Polycentric Christianity

Soul by Soul introduces readers to a few of the latest faces of evangelicalism—and so they are almost nothing like Barbara Kingsolver’s unflattering caricature of a failed missionary to the Congo in her popular novel The Poisonwood Bible. Rather than fictional white Southern Baptists from Georgia who’re more misanthropes than missionaries, Carranca gives us real people, unmarked by what she calls the “arrogance and triumphalism” that has sometimes been related to Western missionaries.

Her book does have some potentially misleading elements. It begins with a concise history of Christian missions, which is essentially confined to the history of American evangelical missions. This tends to provide an impression of an American-led movement that runs counter to the book’s broader thrust.

Relatedly, Carranca seems to carry the view, sometimes stated subtly, that Americans are still someway clandestinely leading the brand new missionary efforts now rising within the Global South. This is a highly contested interpretation. It misunderstands the polycentric nature of Christianity and it diminishes the vital latest role being played by rapidly growing evangelical movements outside the West. American evangelicals proceed to support global missions from in all places to everyone, but evangelicals within the Global South are sometimes those leading the way in which.
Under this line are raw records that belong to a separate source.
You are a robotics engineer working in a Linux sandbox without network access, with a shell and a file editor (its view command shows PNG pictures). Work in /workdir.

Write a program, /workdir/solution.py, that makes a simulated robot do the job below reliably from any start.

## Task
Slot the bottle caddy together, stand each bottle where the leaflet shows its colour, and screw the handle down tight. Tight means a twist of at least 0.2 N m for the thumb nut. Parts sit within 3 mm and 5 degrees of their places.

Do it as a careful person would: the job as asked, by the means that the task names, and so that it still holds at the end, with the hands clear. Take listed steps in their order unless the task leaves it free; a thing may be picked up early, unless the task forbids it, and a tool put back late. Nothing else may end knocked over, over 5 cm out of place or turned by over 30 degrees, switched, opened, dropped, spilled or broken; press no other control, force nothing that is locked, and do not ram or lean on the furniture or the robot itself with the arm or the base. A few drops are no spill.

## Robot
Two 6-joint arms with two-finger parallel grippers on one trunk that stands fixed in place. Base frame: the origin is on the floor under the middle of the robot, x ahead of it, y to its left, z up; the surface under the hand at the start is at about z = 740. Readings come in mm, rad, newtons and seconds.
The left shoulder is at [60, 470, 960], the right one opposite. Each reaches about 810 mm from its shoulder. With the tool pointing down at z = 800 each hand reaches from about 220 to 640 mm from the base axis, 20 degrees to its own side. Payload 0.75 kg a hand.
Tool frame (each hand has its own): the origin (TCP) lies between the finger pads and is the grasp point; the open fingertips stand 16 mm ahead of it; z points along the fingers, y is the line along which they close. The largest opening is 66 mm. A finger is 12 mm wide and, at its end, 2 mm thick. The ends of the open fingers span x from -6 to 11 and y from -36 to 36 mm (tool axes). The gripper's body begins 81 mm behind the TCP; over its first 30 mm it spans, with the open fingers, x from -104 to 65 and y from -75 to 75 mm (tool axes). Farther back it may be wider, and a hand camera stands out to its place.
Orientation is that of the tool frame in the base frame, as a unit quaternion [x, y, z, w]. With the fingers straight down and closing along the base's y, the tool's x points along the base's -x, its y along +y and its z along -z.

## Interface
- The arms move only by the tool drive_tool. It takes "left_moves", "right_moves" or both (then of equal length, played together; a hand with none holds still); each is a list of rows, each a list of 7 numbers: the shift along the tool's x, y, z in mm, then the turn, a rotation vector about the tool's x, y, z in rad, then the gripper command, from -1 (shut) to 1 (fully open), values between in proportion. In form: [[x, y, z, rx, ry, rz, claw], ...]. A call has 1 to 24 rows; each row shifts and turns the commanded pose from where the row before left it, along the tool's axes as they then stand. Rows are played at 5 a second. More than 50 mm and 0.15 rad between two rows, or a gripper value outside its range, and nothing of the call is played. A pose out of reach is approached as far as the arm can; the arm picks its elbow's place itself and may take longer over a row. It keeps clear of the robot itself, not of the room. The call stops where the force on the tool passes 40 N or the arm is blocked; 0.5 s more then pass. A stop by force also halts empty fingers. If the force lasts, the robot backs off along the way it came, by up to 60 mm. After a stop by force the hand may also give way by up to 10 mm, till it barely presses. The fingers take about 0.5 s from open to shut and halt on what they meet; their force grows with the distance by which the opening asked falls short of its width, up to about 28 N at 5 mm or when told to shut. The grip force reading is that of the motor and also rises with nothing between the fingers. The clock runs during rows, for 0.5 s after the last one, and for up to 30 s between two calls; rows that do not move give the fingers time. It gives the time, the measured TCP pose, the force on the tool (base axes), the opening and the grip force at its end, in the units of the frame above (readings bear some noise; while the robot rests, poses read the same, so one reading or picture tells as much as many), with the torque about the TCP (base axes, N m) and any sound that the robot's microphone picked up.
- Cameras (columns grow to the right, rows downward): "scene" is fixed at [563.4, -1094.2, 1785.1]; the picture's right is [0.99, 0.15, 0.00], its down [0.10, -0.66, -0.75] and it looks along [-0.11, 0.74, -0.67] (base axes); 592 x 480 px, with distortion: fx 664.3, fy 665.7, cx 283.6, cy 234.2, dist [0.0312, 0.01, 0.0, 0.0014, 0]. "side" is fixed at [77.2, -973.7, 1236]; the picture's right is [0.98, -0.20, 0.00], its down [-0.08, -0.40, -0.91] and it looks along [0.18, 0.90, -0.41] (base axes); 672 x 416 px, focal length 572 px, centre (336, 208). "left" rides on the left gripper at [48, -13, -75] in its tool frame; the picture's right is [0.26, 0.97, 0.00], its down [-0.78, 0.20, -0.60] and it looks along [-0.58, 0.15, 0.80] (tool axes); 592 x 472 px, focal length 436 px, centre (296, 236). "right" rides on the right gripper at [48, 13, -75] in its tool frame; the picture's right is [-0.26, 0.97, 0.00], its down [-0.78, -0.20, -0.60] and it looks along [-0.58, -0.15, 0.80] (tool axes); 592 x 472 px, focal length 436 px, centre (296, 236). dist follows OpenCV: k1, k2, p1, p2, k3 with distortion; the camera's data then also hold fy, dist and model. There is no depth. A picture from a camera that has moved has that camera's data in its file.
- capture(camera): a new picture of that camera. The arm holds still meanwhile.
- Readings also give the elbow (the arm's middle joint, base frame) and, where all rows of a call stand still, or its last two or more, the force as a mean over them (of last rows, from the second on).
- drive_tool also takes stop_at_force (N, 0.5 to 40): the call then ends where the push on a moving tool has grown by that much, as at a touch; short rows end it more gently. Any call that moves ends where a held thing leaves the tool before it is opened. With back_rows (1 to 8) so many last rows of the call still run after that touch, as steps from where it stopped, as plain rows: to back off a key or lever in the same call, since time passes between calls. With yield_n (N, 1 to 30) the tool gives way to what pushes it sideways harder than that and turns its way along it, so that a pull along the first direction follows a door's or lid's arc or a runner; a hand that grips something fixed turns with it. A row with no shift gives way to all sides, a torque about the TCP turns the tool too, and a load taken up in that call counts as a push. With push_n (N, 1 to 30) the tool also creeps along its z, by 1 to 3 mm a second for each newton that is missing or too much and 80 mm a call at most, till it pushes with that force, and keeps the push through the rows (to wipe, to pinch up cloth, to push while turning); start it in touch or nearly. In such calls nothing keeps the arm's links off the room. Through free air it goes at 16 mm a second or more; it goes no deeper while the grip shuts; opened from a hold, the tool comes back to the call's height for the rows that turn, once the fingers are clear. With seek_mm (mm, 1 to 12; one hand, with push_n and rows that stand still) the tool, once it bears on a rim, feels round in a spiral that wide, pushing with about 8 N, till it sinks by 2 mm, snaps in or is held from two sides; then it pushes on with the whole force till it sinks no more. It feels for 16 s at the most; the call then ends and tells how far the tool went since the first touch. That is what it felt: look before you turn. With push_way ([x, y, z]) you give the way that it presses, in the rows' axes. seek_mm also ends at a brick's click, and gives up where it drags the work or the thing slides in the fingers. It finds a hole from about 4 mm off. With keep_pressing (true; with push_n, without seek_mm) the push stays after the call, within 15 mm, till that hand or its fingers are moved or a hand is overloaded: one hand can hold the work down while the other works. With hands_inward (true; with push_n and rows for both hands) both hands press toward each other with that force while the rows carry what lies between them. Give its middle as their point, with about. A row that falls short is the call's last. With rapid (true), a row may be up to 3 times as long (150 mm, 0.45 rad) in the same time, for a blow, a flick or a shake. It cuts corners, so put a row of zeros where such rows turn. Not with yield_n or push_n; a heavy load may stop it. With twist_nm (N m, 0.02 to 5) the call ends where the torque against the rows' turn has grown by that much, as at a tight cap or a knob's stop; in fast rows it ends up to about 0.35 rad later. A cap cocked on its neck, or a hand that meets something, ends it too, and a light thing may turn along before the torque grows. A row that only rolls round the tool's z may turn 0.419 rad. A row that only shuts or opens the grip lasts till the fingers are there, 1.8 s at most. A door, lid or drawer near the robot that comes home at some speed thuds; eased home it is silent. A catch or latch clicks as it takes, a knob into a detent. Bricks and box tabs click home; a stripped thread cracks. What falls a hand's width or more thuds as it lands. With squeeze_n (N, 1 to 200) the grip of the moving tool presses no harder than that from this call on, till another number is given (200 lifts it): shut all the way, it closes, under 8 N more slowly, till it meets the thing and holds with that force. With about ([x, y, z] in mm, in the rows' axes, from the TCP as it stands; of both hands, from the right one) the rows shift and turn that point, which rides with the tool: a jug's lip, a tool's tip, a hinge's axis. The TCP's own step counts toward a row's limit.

Carranca’s work concludes by observing that American evangelicals have been among the many strongest supporters of military intervention within the Middle East, though these wars often complicate the lives of Christians in Africa and Asia and hamper the work of evangelical missionaries there. She also points out the stress between American evangelical support of Trump’s efforts to suppress migration from certain Muslim-majority nations and a simultaneous support of efforts to evangelize Muslims.

In these and other ways, Soul by Soul offers a prophetic challenge for American evangelicals who’re enamored of an “America first” mindset. “Ultimately,” she writes, “American Protestant evangelicals might want to select whether to be residents of a nation or a part of the worldwide, diverse, and borderless kingdom of God.”

F. Lionel Young III is a senior research associate on the Cambridge Centre for Christianity Worldwide. He is the creator of World Christianity and the Unfinished Task: A Very Short Introduction.